Pharmacist and Scouting official.

Born: August 1, 1928; Died: December 18, 2013.

Betty Meikle, who has died aged 85, was a senior pharmaceutical officer who played an influential role in the Scottish NHS during periods of radical change and a senior figure in the Scouts. She will be remembered by the Glaswegians she nurtured as Wolf Cubs and Boy Scouts.

As the chief administrative pharmaceutical officer to Greater Glasgow Health Board, she developed an integrated hospital pharmacy service across the city and a clinical pharmacy service at ward level. This ensured the safer use of medicines given to patients and enhanced the knowledge of junior doctors in therapeutics.

Other initiatives she developed included standard guidelines for the safe handling and administration of drugs used in cancer chemotherapy, and protocols for the control and storage of medicines in wards and departments.

In the community, she was also central to establishing the free supply and exchange of syringe needles for drug addicts to help prevent the spread of HIV/AIDS, the supply of vaccines as part of an immunisation programme for schoolchildren and a campaign for the disposal of unwanted medicines.

Along with Professor David Lawson, Miss Meikle established the GGHB area drugs and therapeutic committee and set up systems to optimise the use of resources. This was done through the evaluation of new medicines and their role in therapy and the review of the outcomes of committee decisions. The committee provided the blueprint for the now internationally-recognised Scottish Medicines Consortium, established later under the guidance of Professor Lawson.

Elizabeth Aitken Meikle was born in Lenzie and raised in Farnborough, Hampshire. She studied pharmacy at Nottingham University and trained in Kingston-upon-Thames before returning to Scotland in 1951 where she became chief pharmacist responsible for the commissioning of the then-new Vale of Leven Hospital pharmacy department in Alexandria.
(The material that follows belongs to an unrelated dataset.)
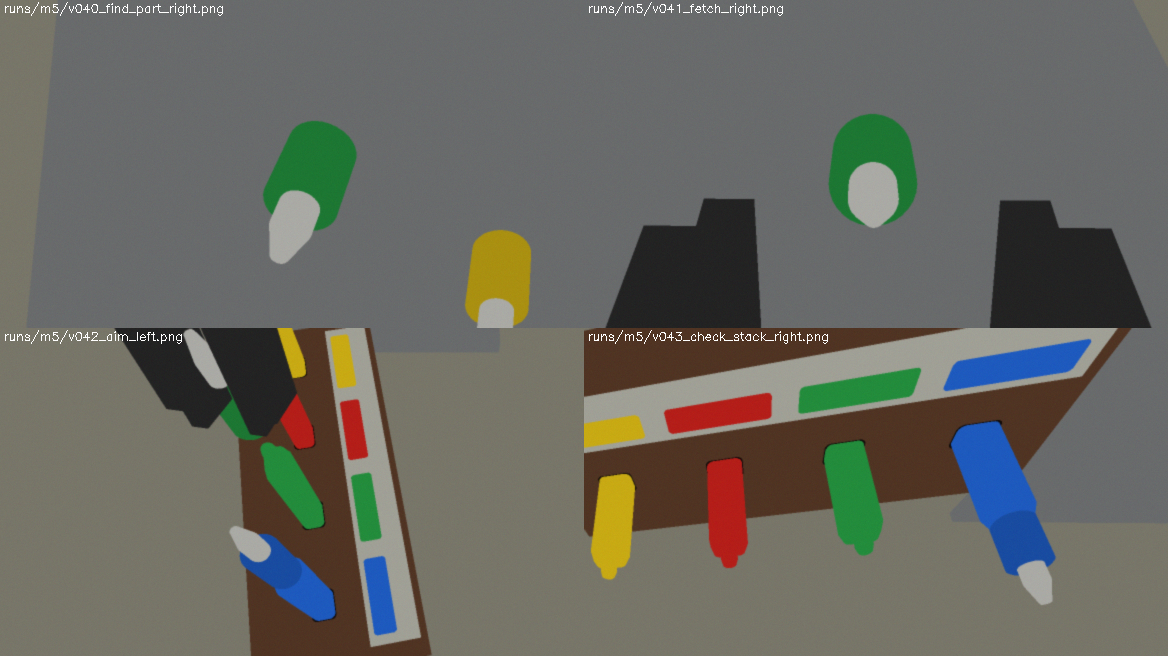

She returned to Greater Glasgow Health Board in 1973 as district pharmaceutical officer for South Glasgow before being promoted to chief administrative pharmaceutical officer in 1978.

During this time she also led a Cub Scout pack, then known as Wolf Cubs, in the 31st Glasgow Scout Group, dubbed Charlie Anderson's Group. Based in a socially deprived area around Finnieston, the group held a bank of uniforms and kilts which were provided to boys whose parents could not afford them. This was supplied after a cub gained his Tenderfoot badge. When they were unavailable, Miss Meikle would buy green jumpers herself and give them to boys.

In 1975, she was appointed Scottish headquarters commissioner for cub scouts and took an active role in the planning and training of cubs across Scotland. She was awarded the Silver Acorn in 1973 and in 1982 was given the Silver Wolf, scouting's highest award. She was an assistant chief commissioner of Scotland, and her wise counsel and love of the movement was appreciated greatly by those with whom she worked.

A dynamic leader who never procrastinated, she would visit ever hospital pharmacy departments in the health board area once a year, not only to inspect them but to meet and thank her staff for their work.

She was a member of several national groups and committees, including the Scottish Health Services Planning Council and the Grossart Committee on the hospital pharmaceutical service in Scotland. She served on the committee of the Glasgow and West of Scotland branch of the Royal Pharmaceutical Society, of which she was chair for many years. She was also an office-bearer of the Guild of Hospital Pharmacists, and was on the executive of the Scottish department of the Pharmaceutical Society, pursuing the professional interests of pharmacy in Scotland. In 1987 she was awarded the Evens Gold Medal for services to the profession.

In 1984, she was appointed OBE for her services to both pharmacy and the Scout Association. After retiring, she was a committee member of the NHS Retirement Fellowship.

A woman of strong and enduring faith, she was an elder in the Church of Scotland in Drymen, where she lived from 1960 until 1993, and at St Columba's Church in Stirling, where she lived latterly. She loved exotic travel, visiting among other destinations South America, Africa, south-east Asia and Antarctica. On trips such as these, she was joined by Dorothy Kinloch, her close friend and travelling companion of almost 40 years.